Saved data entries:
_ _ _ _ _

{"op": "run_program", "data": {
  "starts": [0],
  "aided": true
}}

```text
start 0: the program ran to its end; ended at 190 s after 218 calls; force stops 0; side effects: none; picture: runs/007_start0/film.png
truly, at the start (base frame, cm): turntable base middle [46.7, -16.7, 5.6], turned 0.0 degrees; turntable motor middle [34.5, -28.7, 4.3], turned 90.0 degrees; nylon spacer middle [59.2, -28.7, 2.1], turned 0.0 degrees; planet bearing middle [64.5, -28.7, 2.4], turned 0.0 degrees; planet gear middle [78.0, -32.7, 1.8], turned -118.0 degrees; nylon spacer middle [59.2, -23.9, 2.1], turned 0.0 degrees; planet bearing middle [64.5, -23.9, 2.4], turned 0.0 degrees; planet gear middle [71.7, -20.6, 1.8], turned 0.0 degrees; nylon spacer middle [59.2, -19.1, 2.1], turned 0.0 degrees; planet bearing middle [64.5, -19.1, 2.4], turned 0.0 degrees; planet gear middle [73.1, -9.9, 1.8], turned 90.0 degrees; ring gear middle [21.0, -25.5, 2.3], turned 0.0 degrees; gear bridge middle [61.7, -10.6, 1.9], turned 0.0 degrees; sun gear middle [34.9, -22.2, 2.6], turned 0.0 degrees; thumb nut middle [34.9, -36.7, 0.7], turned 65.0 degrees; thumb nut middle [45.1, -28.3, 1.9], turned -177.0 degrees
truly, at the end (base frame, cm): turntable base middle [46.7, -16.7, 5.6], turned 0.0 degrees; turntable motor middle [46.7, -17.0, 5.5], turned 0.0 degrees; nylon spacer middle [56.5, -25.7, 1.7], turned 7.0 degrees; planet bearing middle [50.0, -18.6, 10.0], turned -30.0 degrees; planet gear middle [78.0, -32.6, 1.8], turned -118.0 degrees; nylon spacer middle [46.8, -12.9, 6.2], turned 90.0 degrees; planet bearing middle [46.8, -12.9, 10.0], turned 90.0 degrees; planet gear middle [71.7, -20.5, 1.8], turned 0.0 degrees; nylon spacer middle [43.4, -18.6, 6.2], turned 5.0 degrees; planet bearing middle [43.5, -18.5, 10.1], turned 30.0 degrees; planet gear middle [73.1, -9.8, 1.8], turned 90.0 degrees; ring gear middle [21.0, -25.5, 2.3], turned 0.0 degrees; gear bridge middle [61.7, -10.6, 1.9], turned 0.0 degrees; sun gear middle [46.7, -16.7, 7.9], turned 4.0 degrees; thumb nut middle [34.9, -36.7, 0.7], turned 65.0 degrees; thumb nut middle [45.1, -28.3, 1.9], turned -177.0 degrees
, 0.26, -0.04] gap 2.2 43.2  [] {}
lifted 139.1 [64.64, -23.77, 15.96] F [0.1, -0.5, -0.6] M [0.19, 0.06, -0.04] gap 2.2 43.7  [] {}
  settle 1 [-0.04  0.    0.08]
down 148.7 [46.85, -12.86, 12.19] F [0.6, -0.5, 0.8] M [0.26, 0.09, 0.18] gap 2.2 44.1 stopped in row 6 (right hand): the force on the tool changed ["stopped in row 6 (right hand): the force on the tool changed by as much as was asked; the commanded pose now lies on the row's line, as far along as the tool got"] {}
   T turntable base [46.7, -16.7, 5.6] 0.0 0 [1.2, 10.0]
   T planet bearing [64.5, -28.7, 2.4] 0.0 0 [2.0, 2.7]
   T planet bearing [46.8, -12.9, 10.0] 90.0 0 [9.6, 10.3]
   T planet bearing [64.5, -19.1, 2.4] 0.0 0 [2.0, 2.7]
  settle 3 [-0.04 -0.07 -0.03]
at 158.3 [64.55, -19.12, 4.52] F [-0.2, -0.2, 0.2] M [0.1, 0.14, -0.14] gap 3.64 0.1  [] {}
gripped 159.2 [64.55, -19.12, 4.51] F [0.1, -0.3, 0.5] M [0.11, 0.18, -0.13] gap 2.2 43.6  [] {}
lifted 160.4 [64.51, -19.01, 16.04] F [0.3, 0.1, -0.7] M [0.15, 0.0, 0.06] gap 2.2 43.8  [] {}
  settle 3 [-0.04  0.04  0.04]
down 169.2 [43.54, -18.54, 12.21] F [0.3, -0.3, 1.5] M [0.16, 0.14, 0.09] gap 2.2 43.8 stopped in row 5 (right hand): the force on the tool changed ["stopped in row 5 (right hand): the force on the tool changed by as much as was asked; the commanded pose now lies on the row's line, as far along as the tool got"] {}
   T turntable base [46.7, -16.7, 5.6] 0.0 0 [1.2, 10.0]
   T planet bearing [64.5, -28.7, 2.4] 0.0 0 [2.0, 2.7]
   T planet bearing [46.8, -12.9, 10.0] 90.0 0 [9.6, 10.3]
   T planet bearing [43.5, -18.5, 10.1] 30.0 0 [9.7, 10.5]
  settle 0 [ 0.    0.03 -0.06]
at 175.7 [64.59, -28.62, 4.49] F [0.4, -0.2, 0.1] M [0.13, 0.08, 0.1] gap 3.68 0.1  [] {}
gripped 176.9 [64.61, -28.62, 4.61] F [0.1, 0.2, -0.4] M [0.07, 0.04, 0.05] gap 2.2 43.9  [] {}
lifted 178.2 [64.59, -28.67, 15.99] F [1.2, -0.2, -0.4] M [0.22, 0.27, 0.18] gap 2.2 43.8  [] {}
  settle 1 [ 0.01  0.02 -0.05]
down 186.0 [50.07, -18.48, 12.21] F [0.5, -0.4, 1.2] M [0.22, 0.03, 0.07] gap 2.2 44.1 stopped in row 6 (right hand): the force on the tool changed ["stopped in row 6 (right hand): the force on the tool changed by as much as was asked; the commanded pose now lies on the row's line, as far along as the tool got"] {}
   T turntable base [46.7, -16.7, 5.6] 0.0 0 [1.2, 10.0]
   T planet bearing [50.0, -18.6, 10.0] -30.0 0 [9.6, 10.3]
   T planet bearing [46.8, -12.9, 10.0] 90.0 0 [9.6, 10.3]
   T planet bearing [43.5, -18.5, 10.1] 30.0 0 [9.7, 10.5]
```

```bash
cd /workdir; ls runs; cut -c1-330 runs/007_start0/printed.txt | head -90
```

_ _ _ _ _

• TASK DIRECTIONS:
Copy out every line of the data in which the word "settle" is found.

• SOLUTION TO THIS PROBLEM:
  settle 1 [-0.04  0.    0.08]
  settle 3 [-0.04 -0.07 -0.03]
  settle 3 [-0.04  0.04  0.04]
  settle 0 [ 0.    0.03 -0.06]
  settle 1 [ 0.01  0.02 -0.05]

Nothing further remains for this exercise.